There’s this thing on the ship that people talk about all the time. Or maybe they don’t talk about it enough. It’s a nasty little gut check, a surprise I got this week as posts from DFW, Heathrow and Tenerife filled my newsfeed.
Every day, Mercy Shippers make you fall in love with them and then they leave.
They leave Texas for the ship. They leave the ship to go home, or they leave the ship forever to write the next chapter in their lives. After returning from field service in Haiti, and saying goodbye (or not) to a group of 30 (not 31) people who forced me to come up higher, listen harder, pray deeper and trust God more than I ever have, my heart broke in new and unusual ways.
My gosh, I’ve only known them for eight weeks. Please. But I’ve been skulking around their lives the whole time, asking questions I can’t even believe I ask.
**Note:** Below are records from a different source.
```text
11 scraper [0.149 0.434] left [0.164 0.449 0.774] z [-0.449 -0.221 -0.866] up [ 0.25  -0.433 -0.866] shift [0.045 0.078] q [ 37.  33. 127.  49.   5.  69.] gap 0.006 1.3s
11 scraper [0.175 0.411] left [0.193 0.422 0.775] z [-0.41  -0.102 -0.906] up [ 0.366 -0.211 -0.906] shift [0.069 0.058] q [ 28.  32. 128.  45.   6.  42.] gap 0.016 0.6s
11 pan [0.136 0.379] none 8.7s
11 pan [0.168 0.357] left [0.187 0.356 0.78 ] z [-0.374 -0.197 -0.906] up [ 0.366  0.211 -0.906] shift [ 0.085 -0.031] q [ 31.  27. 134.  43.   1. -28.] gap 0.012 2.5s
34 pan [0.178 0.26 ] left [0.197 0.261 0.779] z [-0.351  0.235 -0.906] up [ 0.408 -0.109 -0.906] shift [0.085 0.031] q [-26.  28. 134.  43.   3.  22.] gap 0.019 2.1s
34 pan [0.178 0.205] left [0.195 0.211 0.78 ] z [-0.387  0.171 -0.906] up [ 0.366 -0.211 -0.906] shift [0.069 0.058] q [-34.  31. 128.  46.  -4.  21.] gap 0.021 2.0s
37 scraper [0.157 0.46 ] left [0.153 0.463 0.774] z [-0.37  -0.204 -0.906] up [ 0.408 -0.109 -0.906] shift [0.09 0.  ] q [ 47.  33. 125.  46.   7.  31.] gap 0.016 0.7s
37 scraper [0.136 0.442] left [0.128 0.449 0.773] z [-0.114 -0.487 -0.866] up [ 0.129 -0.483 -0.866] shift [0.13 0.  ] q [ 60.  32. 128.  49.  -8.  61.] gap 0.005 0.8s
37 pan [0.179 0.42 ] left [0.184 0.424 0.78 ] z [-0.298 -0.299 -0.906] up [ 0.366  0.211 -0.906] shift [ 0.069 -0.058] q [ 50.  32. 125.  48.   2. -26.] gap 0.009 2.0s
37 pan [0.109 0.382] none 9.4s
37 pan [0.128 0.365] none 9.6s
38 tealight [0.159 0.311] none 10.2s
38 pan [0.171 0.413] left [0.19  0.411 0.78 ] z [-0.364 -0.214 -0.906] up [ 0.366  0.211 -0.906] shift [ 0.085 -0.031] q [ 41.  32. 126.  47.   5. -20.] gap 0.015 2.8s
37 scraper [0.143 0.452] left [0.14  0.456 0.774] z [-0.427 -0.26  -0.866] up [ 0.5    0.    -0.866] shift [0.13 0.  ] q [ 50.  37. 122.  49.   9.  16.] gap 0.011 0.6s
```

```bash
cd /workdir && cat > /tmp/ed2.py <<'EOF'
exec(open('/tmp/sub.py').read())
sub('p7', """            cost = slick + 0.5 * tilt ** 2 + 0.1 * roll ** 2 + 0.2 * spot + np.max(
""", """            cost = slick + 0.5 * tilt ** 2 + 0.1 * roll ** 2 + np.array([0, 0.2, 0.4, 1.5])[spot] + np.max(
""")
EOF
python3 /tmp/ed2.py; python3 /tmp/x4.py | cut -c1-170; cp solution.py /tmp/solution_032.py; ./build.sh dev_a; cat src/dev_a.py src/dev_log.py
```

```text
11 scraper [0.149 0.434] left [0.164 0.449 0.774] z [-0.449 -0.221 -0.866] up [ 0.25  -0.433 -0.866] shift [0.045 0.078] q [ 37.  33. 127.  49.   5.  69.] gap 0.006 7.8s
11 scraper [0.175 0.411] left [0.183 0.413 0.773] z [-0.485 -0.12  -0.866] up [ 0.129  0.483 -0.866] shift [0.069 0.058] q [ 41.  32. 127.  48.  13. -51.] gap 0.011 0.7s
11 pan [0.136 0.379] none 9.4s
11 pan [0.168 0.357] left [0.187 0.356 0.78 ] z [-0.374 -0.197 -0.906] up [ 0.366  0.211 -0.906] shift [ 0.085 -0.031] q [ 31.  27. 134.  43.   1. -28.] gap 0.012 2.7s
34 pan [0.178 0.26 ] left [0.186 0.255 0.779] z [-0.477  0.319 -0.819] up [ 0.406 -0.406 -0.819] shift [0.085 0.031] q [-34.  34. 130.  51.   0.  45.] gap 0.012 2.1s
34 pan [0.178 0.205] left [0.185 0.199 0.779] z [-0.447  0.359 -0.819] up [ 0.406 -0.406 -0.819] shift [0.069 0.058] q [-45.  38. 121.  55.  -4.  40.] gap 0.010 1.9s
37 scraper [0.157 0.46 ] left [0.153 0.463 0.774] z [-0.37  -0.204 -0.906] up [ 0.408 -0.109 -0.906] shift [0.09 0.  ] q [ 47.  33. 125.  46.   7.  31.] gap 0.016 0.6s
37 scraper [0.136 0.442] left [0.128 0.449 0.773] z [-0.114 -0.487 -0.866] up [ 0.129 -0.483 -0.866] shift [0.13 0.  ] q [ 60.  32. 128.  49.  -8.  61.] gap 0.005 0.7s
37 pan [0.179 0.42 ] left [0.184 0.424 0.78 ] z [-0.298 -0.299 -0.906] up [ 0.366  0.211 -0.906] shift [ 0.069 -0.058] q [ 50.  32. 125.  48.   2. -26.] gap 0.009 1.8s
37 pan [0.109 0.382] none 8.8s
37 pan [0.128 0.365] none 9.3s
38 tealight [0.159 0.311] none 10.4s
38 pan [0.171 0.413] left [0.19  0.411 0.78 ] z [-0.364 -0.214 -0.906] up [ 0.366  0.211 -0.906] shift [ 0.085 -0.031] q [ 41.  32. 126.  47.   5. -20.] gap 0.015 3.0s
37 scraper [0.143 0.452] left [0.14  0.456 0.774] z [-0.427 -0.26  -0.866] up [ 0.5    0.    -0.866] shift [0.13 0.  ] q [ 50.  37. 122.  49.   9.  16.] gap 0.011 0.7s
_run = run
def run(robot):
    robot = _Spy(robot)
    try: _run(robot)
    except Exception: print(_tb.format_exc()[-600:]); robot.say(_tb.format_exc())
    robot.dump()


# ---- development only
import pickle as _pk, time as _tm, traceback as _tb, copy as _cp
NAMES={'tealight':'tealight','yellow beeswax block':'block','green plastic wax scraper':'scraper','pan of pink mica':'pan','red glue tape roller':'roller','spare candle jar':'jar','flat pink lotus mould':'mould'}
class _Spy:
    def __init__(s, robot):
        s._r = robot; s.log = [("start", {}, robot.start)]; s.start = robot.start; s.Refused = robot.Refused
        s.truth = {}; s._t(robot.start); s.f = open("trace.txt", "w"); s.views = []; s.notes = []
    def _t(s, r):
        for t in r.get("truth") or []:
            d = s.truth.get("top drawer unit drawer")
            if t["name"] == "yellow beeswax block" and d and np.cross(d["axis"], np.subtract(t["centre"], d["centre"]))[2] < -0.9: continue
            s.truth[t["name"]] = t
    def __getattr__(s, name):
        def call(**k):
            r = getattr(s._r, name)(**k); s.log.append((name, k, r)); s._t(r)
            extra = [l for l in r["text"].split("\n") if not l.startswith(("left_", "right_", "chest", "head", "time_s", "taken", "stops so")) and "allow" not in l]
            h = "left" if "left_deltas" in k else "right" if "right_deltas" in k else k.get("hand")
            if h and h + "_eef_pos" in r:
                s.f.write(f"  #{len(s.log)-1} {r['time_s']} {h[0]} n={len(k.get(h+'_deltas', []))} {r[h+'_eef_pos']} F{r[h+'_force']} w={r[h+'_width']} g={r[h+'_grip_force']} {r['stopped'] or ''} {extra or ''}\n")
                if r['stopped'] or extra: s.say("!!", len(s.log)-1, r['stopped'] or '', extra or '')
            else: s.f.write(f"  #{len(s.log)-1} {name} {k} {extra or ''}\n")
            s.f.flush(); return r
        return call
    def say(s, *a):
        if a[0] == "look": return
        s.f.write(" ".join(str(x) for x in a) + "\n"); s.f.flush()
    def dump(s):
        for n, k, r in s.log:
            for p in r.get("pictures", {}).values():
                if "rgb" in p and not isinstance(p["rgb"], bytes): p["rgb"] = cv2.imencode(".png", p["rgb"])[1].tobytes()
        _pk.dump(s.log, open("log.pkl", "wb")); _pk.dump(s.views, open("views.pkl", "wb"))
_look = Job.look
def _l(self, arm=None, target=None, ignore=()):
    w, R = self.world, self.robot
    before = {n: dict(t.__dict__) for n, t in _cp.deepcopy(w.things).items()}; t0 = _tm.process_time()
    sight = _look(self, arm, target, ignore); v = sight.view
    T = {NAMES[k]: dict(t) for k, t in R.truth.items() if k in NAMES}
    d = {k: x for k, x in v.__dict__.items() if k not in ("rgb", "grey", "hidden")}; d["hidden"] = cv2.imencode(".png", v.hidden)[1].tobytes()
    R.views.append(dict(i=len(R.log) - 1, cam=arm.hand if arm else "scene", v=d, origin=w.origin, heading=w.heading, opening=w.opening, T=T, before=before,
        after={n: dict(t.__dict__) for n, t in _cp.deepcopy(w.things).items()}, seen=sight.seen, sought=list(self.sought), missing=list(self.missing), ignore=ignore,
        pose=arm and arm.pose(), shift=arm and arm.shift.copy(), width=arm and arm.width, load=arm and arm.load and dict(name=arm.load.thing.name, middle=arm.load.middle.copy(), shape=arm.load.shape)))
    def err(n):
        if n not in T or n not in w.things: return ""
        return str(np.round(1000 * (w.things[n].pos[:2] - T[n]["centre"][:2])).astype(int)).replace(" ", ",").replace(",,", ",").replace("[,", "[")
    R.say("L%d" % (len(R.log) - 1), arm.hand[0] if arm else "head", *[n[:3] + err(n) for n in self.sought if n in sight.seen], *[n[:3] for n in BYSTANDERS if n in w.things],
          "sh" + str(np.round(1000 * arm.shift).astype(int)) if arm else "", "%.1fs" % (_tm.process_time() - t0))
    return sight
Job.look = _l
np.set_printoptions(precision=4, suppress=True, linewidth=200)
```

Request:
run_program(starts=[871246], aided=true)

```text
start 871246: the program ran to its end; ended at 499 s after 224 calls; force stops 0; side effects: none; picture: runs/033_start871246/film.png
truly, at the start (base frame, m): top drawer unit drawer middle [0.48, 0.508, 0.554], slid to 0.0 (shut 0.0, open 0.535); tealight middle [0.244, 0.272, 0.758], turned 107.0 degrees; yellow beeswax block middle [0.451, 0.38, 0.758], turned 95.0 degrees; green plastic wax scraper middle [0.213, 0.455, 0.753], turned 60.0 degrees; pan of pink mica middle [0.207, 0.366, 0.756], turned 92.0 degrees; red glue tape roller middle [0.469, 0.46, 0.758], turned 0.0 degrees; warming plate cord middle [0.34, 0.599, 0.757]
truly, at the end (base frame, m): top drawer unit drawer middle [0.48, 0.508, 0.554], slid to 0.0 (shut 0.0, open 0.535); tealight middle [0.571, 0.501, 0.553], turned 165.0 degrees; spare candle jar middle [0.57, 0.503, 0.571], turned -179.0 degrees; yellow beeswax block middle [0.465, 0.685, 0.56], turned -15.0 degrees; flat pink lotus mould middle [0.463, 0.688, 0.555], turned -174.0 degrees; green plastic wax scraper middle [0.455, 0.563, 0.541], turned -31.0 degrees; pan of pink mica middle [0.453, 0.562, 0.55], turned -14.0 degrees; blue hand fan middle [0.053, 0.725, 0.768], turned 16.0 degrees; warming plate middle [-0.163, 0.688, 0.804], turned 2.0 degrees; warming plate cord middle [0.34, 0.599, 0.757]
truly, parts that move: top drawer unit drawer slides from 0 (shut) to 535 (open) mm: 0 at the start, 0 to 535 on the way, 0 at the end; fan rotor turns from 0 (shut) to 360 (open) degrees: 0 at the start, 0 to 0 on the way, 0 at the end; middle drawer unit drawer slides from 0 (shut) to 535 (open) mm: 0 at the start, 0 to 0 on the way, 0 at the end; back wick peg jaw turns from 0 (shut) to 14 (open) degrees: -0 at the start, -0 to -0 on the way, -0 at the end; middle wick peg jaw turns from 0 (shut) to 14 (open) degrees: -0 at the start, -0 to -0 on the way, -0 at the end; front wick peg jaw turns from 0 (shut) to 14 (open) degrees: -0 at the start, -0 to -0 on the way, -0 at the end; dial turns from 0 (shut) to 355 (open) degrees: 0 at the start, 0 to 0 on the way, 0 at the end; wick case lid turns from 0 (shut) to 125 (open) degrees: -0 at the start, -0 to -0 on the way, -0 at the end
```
Questions that maybe we should ask more often in church, but don’t because we’re too busy, polite or afraid.
“Tell me about your Dad.”
“What’s the Lord saying about that?”
“What’s happening on the boyfriend front?”
I don’t know who gave me permission, maybe I just gave it to myself, but when you ask hard questions, people bristle, they fight, they cry or they breathe a sigh of relief and say, “My God, do you see me in here?”
Jesus sees you in there. It’s his light we’re shining. His is the only one I’ve found that reliably chases out the darkness. There are people sitting next to you right now, whose story would break you in half, if you knew it, but we avoid it because people are messy and loving them is costly.
Especially when they leave.
I’ve decided this is the Lord’s way of teaching me empathy for the crew of the Africa Mercy – people who live, work, eat, cry, pray and laugh together until the day they walk down the gangway in tears or stand atop it in tears, waving. Painful goodbyes are such a regular event on the ship, people say they’re not sure leasing real estate in their hearts is worth it. They know exactly how bereft that land will be when their sweet little squatters are gone.
That’s plainer to me now after a year of Gateways, and in particular this field service in Haiti, where I camped on a bunch of new real estate and let people camp on mine.
One day, when I nearly hurled a garden hoe across a huge weedy field and later sat on a 100-degree rooftop and cried, two different somebodies showed up to remind me that God is working in me too, and if all I can muster is to walk humbly as I grope my way through, well then, they’d happily stand by, praying.
I’d love to say I have a salve for the painful goodbye, but I don’t and frankly I doubt I’m meant to. Maybe a little longing, a little pain is part of the fullness Jesus had in mind when he explained what he was doing here. Remember Jesus didn’t promise us happy, he promised us full, and there is a difference. So if full means missing these faces until I climb the gangway again, I’ll take it.
Ship videographer Josh Callow put it like this in a blog post he called The Pieces of My Scattered Heart, which I beg you to read because it’s his heart laid bare on this topic, in a fearless and magnificent display.
The thing that is so great about Mercy Ships is the ferocity with which we love. These people that travel across the world to work for no pay to serve the poorest of the poor are some of the most selfless folks you’ll ever meet. They dive in head first and love at full speed…
So June 2014 On Boarding – Go dive in and love at full speed. Then pair up in threes as soon as you can.
xoErin
*As ever, the thoughts are my own, not those of Mercy Ships, but I’m pretty sure you know that.